Óscar Silva, vice-presidente da ANIMA

“Não somos tão ricos assim em florestas produtivas”

ENTREVISTA. Empresário e vice-presidente da Associação Nacional dos Industriais e Madeireiros de Angola (ANIMA) defende que haja investimento na plantação de florestas com objectivos industriais. Acredita que o novo pacote legislativo vai afugentar do negócio grande parte dos estrangeiros que apostaram na madeira para apenas fazer face à crise das divisas e alerta que a riqueza de Angola, em madeira, poderá não ser tão elevada como se pensa.

Grande Entrevista VE 119

Que avaliação faz do estado das empresas, considerando as incertezas sobre a abertura do ano florestal?

A avaliação é negativa. As empresas estão paralisadas há seis meses e, como consequência, estão a atravessar uma crise terrível. A maior parte está a ser obrigada a suspender os trabalhadores, umas fecharam completamente.

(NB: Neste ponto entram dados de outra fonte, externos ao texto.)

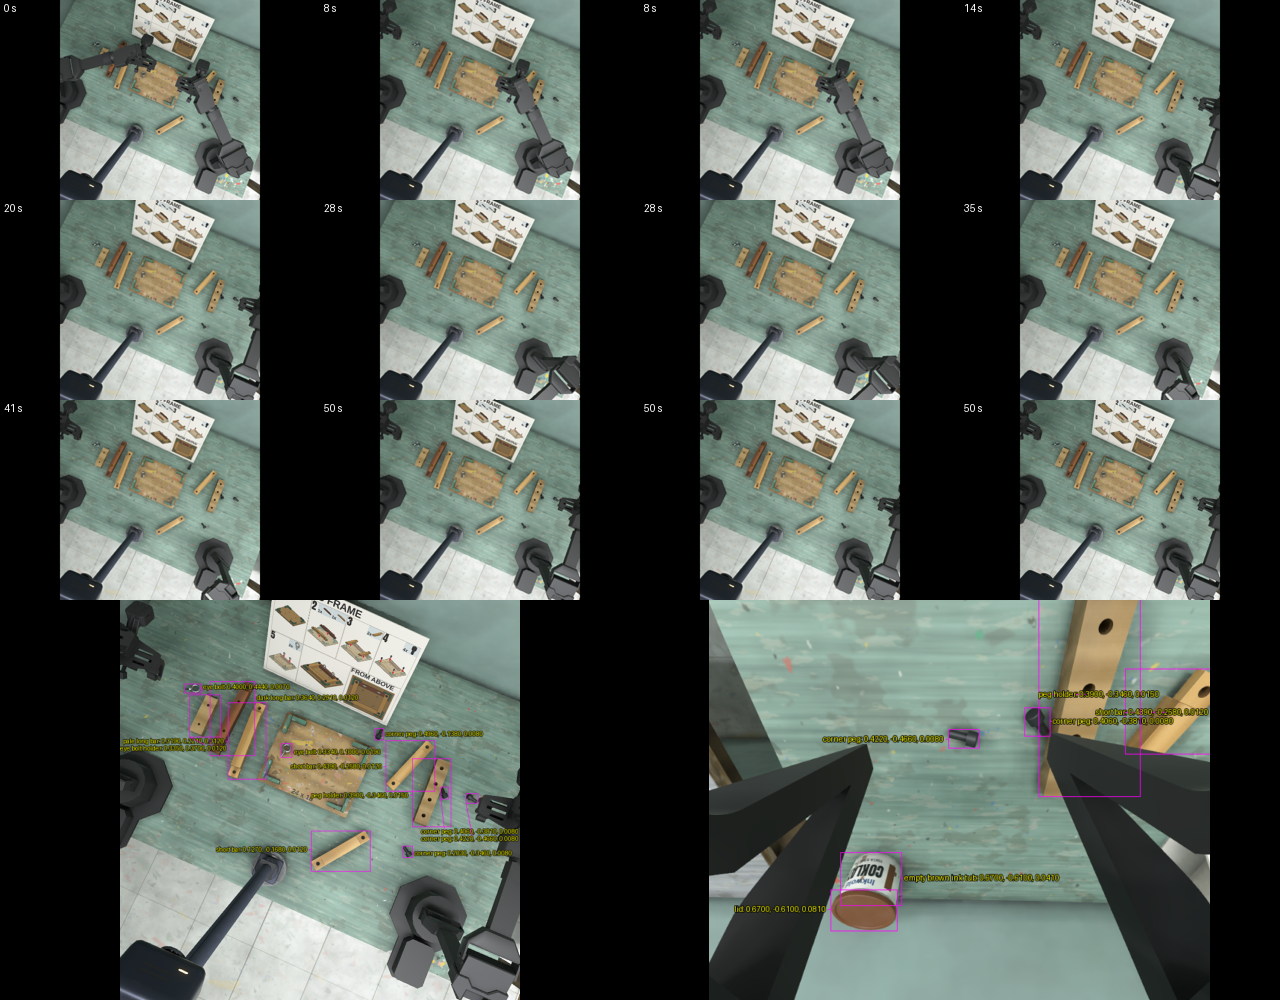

É um cenário que traz problemas graves às empresas, principalmente na relação com os financiadores e também com os clientes, porque há contratos que não foram cumpridos, o que é sempre negativo. As empresas angolanas já eram exportadoras, tinham criado uma boa imagem e só por isso exportavam, porque os mercados de destino são muito exigentes. Esta boa imagem perdeu-se completamente. É preciso voltar a conquistar essa confiança.

O que a associação tem feito para melhorar a relação dos associados com os vários parceiros?

Temos estado em contacto permanente com o Ministério da Agricultura e Florestas, consideramo-nos parceiros activos. Fomos, por exemplo, participantes do novo pacote legislativo. Junto dos bancos, temos apoiado os nossos associados para que a banca compreenda a situação, que é de força maior. É necessário que os prazos de reembolso sejam dilatados de forma a que se permita a sobrevivência das empresas. Junto dos clientes, temos feito tudo para que compreendam esta situação, mas, como sabe, a distância, às vezes, é inimiga da compreensão.

A Ásia, sobretudo a China, é o maior destino da madeira angolana. É verdade?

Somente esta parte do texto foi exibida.